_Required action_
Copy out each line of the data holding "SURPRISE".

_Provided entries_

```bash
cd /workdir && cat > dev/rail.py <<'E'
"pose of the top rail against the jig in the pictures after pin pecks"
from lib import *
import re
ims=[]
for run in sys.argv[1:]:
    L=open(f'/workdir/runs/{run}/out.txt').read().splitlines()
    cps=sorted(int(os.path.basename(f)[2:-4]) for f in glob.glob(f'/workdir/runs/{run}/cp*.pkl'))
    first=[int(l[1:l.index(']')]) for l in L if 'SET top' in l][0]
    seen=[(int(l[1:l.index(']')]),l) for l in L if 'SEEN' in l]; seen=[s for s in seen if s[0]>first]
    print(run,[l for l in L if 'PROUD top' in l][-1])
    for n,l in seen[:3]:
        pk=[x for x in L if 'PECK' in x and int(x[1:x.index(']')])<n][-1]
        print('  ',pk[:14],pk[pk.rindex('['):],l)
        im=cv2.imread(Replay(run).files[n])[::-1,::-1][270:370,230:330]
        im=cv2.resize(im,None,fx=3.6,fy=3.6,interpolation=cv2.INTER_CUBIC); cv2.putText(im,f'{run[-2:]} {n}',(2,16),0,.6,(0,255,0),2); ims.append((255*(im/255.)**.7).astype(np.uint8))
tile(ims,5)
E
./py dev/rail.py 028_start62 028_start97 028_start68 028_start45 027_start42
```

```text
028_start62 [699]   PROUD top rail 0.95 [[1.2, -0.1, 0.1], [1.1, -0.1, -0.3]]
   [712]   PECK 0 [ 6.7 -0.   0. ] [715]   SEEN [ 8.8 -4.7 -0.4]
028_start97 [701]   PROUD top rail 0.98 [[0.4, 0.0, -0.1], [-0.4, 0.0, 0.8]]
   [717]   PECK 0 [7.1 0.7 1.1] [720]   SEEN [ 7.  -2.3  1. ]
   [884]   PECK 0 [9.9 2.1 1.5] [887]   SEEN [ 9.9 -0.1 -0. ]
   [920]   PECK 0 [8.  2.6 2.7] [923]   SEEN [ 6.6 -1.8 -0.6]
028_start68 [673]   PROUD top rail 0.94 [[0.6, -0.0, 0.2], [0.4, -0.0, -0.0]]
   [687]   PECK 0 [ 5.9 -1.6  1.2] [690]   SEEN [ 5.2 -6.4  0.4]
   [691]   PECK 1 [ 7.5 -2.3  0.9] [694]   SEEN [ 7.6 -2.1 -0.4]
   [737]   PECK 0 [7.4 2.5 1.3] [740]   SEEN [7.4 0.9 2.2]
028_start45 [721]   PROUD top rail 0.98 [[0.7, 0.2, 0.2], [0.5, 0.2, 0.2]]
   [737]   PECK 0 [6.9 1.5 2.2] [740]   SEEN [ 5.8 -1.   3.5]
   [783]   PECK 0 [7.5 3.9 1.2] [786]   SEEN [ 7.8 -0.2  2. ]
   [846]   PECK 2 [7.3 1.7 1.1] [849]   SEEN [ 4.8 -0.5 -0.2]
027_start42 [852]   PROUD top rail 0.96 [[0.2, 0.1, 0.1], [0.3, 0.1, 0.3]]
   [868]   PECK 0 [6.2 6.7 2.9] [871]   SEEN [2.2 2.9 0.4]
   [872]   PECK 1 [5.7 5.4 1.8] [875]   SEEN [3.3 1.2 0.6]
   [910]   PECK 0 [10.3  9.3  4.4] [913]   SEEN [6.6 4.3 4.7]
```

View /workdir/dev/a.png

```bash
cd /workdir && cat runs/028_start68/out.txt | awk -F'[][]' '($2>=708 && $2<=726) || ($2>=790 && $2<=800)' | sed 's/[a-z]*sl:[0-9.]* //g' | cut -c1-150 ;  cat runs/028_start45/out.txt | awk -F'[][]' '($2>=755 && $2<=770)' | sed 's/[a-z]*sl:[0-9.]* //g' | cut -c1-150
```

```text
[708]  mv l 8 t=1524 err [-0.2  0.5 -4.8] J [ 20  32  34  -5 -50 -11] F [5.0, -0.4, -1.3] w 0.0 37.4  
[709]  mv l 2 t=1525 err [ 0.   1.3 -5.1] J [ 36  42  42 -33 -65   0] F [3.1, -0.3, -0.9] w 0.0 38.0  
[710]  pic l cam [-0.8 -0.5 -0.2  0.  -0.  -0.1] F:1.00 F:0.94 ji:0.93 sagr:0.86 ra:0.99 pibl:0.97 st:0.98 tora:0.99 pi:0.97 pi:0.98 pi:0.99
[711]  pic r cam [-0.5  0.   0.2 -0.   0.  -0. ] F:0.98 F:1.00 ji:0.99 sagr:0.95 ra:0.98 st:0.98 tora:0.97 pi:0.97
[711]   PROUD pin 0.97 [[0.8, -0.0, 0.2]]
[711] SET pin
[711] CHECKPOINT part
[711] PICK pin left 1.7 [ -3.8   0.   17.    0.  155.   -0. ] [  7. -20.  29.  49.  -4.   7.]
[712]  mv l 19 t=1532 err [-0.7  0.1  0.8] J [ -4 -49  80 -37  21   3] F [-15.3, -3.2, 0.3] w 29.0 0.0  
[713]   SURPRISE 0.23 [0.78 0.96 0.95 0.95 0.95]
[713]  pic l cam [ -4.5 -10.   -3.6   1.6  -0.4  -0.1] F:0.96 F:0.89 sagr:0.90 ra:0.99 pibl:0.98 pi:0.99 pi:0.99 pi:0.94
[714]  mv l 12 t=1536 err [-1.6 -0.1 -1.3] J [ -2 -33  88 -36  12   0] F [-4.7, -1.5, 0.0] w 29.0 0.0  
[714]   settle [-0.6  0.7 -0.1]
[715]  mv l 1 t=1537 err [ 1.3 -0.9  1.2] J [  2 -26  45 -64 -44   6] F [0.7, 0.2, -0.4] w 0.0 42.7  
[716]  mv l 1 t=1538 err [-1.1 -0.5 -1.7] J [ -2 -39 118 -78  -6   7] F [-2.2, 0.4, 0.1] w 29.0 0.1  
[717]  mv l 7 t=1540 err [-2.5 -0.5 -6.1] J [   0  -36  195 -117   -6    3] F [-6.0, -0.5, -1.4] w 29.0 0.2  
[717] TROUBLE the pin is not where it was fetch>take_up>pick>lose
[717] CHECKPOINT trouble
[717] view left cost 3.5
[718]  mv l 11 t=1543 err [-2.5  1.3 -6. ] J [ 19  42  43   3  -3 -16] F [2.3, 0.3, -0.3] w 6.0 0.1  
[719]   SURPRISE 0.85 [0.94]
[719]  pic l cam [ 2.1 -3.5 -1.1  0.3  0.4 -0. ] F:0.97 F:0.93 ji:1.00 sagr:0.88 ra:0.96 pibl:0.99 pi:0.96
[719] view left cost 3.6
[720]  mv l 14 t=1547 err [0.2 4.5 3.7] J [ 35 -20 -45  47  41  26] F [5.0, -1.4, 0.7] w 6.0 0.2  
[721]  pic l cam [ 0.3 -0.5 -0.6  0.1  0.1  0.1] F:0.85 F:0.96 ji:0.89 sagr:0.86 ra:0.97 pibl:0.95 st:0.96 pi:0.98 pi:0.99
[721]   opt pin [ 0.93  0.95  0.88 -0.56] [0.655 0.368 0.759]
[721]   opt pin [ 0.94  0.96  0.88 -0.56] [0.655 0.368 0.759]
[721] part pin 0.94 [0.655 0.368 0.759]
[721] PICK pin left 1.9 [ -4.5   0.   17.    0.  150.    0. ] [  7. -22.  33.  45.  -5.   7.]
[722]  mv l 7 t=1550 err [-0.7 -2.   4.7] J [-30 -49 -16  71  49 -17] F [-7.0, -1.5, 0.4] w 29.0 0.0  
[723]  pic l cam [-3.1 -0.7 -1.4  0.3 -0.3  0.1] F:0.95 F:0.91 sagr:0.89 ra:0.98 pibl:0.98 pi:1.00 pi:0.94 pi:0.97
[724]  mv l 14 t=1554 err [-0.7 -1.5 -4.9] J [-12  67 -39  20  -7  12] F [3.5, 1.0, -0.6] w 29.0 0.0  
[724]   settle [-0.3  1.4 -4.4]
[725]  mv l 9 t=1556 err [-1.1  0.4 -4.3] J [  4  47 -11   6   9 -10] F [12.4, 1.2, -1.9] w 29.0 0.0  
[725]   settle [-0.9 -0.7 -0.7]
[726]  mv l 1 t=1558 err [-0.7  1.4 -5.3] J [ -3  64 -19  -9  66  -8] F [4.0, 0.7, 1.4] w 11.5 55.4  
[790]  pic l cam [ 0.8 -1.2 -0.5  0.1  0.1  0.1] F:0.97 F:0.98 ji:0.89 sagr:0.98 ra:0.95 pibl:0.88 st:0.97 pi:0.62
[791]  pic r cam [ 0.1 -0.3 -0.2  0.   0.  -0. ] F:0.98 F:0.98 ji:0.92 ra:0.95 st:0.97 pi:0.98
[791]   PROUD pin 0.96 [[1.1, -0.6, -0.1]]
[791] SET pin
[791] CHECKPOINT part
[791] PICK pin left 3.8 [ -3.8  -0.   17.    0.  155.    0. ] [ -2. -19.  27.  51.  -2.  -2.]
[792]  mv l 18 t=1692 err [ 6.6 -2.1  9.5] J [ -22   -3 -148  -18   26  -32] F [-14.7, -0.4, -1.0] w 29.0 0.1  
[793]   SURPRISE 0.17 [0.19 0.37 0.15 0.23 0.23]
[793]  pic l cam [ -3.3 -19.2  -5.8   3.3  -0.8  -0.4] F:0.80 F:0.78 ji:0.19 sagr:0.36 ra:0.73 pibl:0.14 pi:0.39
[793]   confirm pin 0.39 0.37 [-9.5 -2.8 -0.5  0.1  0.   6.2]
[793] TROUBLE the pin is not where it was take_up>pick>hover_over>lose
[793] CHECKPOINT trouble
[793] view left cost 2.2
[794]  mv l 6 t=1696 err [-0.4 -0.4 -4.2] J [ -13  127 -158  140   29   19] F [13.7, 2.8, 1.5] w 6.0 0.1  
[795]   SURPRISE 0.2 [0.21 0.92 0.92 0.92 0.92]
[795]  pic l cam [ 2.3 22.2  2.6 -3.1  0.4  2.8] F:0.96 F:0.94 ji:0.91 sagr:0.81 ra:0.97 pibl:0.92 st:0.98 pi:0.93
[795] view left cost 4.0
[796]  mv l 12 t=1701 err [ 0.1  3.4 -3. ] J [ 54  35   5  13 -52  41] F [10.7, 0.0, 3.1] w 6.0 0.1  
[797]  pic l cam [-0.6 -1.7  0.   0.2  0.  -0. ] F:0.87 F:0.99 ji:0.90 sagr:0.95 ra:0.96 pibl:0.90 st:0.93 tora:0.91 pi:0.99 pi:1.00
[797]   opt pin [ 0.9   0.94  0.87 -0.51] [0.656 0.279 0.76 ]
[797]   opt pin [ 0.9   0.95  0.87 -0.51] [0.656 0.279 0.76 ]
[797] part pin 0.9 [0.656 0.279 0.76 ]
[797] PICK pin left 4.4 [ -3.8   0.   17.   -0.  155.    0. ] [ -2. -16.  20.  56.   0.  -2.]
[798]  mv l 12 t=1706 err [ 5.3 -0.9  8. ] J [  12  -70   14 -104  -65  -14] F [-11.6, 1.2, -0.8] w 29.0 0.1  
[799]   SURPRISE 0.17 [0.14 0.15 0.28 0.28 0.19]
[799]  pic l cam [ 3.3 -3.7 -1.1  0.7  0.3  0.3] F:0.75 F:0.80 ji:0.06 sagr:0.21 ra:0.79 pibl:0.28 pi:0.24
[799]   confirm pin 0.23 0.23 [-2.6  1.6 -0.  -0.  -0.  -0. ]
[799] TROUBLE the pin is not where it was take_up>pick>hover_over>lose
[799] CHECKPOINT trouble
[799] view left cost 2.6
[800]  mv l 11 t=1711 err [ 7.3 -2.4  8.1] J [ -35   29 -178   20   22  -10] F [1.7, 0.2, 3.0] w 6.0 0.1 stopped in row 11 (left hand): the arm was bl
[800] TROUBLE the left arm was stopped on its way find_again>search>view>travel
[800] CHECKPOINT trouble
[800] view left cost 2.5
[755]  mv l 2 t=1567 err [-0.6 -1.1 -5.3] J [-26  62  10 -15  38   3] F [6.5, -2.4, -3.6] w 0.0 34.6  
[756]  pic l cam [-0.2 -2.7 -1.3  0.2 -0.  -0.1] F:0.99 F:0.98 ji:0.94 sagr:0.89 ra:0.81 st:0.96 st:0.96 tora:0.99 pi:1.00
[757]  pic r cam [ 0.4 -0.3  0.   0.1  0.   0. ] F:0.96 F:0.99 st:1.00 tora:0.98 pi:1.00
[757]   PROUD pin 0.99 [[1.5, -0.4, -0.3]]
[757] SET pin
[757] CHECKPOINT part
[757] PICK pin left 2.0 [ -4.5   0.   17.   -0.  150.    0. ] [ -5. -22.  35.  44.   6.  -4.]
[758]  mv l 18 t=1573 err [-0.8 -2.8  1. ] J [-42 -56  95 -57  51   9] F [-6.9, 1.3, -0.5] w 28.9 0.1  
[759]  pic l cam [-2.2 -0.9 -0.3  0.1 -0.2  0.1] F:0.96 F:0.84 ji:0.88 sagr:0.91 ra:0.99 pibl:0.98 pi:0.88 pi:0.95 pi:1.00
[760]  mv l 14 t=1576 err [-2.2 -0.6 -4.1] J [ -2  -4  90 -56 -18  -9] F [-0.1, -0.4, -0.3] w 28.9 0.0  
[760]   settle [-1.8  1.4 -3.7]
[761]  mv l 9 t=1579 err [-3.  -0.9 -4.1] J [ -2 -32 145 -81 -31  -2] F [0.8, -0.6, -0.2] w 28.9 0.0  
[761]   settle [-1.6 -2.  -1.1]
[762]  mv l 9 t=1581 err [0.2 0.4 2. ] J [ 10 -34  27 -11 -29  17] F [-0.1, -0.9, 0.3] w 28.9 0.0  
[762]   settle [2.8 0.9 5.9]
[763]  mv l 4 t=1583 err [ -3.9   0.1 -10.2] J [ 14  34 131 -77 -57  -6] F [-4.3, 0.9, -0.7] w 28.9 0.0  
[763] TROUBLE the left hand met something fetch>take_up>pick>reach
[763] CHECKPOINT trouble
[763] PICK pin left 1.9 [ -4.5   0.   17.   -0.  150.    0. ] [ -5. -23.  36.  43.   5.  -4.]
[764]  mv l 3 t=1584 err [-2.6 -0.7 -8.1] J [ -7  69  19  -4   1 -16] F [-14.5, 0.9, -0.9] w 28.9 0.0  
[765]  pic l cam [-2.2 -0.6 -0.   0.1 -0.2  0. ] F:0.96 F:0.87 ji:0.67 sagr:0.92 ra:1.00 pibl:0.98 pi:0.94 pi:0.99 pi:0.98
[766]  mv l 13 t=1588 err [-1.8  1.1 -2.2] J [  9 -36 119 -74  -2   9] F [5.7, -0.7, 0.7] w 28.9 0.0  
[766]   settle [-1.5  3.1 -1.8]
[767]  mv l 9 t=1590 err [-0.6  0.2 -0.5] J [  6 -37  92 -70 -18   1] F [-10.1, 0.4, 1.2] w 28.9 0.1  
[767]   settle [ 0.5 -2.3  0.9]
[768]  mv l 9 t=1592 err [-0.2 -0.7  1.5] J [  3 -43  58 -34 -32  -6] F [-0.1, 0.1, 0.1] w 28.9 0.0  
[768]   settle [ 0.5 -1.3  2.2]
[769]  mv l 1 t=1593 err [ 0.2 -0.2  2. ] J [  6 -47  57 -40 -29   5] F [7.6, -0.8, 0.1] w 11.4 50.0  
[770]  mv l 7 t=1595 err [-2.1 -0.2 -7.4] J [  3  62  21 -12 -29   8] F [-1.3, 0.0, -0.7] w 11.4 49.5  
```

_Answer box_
[713]   SURPRISE 0.23 [0.78 0.96 0.95 0.95 0.95]
[719]   SURPRISE 0.85 [0.94]
[793]   SURPRISE 0.17 [0.19 0.37 0.15 0.23 0.23]
[795]   SURPRISE 0.2 [0.21 0.92 0.92 0.92 0.92]
[799]   SURPRISE 0.17 [0.14 0.15 0.28 0.28 0.19]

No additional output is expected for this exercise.